Feb. 9, 2007, 4:55PM
Panelist calls Texas liquor regulation 'corrupt' system
Associated Press

AUSTIN — A citizen member of the state's Sunset Advisory Commission wants the Legislature to dismantle what he calls the "corrupt system" of alcoholic beverage regulation that he says protects wholesale distributors.

Austin attorney Howard Wolf, in a scathing position paper, criticized the relationships among lawmakers, wholesale distributors and the Texas Alcoholic Beverage Commission.

The paper, delivered Thursday to the Sunset Commission, comes less than two weeks after state reports showed groups representing wholesale liquor distributors donated more than $1 million to the campaigns of at least 150 state officials, including most legislators and Republican Gov. Rick Perry.

Made up of legislators and citizens, the Sunset Advisory Commission regularly reviews state agencies and programs to recommend whether they should be continued by the Legislature.

Wolf wants his comments included in the panel's final report on the Alcoholic Beverage Commission that's to be presented to the Legislature soon.

That decision will be left to commission Chairman Kim Brimer, the Republican senator from Forth Worth who has discouraged Wolf from publicly voicing his criticisms.

Wolf said the alcoholic beverage lobby did everything in its power to keep the Sunset Commission, which periodically reviews state agencies' performance, from conducting "an objective, critical review" of how the industry is regulated.
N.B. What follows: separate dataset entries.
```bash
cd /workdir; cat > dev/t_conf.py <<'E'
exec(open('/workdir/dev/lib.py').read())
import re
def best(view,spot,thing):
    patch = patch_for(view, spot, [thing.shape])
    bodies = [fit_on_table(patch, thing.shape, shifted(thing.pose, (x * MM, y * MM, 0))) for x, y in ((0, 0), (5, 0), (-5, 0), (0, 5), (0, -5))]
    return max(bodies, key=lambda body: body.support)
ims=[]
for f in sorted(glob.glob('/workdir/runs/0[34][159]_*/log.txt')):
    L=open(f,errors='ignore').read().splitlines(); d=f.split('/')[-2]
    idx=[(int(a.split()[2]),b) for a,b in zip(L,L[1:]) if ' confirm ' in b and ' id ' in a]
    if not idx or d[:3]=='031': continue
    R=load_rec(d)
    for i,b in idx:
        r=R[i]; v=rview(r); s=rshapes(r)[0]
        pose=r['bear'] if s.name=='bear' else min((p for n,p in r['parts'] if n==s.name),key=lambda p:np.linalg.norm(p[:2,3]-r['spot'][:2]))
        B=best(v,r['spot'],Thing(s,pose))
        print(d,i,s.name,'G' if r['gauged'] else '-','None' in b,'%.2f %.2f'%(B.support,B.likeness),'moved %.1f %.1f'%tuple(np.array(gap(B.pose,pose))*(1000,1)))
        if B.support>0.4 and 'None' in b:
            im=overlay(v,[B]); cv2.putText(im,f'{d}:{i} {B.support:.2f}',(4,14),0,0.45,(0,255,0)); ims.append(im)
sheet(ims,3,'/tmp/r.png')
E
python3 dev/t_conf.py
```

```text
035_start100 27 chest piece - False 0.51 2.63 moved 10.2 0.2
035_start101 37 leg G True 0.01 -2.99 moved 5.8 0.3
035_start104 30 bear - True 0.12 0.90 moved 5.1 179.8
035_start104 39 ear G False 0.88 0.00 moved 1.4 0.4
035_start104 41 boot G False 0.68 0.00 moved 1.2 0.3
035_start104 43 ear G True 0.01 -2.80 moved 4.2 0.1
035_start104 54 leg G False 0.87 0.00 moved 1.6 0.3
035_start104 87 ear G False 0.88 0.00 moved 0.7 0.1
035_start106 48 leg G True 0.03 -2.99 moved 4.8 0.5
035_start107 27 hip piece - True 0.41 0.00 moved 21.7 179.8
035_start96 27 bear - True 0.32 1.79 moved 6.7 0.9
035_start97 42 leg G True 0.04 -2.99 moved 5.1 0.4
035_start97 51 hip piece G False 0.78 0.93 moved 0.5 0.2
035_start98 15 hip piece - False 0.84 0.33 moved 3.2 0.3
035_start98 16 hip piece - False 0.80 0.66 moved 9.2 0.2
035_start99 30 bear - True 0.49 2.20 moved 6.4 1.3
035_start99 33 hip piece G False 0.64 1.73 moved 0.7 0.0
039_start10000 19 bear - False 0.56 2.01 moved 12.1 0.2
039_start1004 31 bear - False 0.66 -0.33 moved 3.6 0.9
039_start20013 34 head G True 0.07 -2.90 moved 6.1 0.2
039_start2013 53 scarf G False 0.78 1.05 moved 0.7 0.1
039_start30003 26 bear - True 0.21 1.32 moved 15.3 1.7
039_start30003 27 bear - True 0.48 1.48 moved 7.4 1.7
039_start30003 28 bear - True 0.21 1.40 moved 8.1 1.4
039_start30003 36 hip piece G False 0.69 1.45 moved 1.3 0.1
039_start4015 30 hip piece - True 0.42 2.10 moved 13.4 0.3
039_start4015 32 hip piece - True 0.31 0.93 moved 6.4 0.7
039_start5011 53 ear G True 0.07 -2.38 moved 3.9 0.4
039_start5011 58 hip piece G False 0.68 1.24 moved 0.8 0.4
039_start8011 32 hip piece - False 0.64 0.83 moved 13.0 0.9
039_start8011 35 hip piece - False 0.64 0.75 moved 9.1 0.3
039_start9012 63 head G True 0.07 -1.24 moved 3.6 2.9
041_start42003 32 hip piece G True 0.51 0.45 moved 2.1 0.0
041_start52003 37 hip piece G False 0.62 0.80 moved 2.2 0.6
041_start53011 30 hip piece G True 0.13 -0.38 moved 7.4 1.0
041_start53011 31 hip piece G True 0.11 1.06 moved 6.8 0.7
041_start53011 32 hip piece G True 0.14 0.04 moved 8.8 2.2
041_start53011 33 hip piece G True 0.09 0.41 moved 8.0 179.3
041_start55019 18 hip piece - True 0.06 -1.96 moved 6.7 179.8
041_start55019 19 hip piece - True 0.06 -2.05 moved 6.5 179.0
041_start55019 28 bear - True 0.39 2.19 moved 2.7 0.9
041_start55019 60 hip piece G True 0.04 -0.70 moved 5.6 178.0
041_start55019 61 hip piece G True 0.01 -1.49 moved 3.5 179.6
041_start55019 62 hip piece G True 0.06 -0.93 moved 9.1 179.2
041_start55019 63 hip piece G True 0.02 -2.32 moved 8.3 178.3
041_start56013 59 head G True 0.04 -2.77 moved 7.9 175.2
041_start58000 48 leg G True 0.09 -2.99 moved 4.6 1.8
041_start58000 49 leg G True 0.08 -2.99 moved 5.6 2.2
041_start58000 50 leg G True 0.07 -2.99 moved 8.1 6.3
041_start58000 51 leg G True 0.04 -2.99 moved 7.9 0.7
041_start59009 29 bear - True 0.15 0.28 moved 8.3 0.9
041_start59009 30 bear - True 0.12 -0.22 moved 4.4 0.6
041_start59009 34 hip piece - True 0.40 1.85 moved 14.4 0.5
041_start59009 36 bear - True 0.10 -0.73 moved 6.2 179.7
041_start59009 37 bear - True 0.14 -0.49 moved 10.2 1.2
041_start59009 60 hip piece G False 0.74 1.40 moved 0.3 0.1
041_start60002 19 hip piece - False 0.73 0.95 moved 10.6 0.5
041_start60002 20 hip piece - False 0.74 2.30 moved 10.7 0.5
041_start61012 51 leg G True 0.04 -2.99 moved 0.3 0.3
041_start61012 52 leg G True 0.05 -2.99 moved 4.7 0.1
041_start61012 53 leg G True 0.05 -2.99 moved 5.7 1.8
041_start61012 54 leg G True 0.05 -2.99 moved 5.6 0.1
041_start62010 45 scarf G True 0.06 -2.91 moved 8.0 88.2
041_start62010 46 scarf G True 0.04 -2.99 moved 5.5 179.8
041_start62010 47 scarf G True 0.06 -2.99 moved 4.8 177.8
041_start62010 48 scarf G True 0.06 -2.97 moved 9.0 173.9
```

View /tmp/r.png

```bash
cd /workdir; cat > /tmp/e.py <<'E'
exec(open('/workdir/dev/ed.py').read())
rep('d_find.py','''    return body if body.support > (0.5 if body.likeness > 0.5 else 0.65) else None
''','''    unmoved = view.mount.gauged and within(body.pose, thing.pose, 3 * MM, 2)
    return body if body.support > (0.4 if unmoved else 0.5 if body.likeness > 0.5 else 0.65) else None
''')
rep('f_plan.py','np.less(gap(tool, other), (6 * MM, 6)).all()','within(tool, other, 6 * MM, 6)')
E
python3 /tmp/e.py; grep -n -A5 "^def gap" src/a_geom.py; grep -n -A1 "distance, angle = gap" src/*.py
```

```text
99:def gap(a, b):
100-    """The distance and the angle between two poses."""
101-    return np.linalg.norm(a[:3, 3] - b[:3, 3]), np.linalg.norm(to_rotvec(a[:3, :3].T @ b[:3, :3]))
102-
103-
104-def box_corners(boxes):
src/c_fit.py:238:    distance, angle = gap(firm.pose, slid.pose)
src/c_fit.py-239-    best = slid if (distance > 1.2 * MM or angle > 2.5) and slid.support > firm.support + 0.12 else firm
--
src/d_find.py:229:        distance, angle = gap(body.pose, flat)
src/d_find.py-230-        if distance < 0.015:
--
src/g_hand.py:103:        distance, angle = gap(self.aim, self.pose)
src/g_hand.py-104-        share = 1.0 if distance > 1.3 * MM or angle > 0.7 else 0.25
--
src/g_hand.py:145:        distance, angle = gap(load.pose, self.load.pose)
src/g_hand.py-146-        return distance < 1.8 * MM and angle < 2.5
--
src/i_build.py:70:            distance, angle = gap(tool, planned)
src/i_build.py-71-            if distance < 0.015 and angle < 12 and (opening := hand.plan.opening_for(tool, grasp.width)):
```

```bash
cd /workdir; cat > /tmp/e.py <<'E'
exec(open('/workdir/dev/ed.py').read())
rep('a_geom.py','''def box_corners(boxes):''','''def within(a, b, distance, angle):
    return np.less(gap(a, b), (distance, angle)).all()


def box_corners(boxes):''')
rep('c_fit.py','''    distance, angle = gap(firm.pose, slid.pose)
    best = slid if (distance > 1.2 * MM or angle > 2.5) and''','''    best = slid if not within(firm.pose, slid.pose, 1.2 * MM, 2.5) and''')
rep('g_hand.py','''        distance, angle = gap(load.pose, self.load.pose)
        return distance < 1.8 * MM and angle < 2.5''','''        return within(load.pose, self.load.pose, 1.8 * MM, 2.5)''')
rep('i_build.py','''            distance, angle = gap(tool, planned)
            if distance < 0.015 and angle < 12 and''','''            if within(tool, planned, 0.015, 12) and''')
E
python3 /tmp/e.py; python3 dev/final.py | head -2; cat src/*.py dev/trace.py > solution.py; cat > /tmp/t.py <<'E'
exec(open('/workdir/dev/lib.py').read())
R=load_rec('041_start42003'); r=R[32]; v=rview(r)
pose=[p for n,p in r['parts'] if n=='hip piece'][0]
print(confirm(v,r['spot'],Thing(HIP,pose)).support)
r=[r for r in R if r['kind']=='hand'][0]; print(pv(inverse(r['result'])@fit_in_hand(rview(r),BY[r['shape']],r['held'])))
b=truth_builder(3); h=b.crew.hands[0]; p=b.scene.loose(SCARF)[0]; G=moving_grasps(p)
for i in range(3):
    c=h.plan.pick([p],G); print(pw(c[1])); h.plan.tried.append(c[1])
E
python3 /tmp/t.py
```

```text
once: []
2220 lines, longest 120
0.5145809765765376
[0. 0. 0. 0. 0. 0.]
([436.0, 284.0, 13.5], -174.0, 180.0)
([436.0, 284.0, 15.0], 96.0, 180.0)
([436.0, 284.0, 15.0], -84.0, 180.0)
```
"Poised like lions on a patch of high ground in the Serengeti, occasionally swishing their tails so their presence would be noted, the lions of the lobby watched at hearings to ensure that no Republican elephant or Democratic mule would dare stray from the prescribed path," Wolf wrote of the Sunset Commission hearings in December.

Representatives of the alcoholic beverage distributors have said the campaign contributions served as a prelude to an effort to pass a law requiring restaurants and bars to buy their liquor solely from distributors.

Businesses that sell liquor by the drink have been required, since 1971, to buy from package stores. The more than 600 package stores licensed to sell to bars and restaurants buy much of their liquor from wholesale distributors.

Wolf does not assert wrongdoing on the part of anyone, but the report contends that the system of regulating alcohol in Texas thwarts the free market and protects the industry at the expense of consumers.

So powerful is the liquor lobby in the Legislature that the Texas Tax Reform Commission, led by former state Comptroller John Sharp, dismissed the suggestion that a tax increase be imposed on alcoholic beverages, the first since 1984.

The commission recommended, and lawmakers later imposed, a $1-a-pack tax increase on cigarettes that took effect Jan. 1.

Wolf, who also served on the Tax Reform Commission, wrote that Sharp "advised the members that the alcoholic beverage industry has a controlling influence with the Legislature, and inclusion of increases of taxes on the industry would probably prevent approval of any tax reform legislation."

Wolf called it evidence of a fundamental corruption.

Sharp said Thursday that it was proof only that there was no legislative support to raise alcohol taxes.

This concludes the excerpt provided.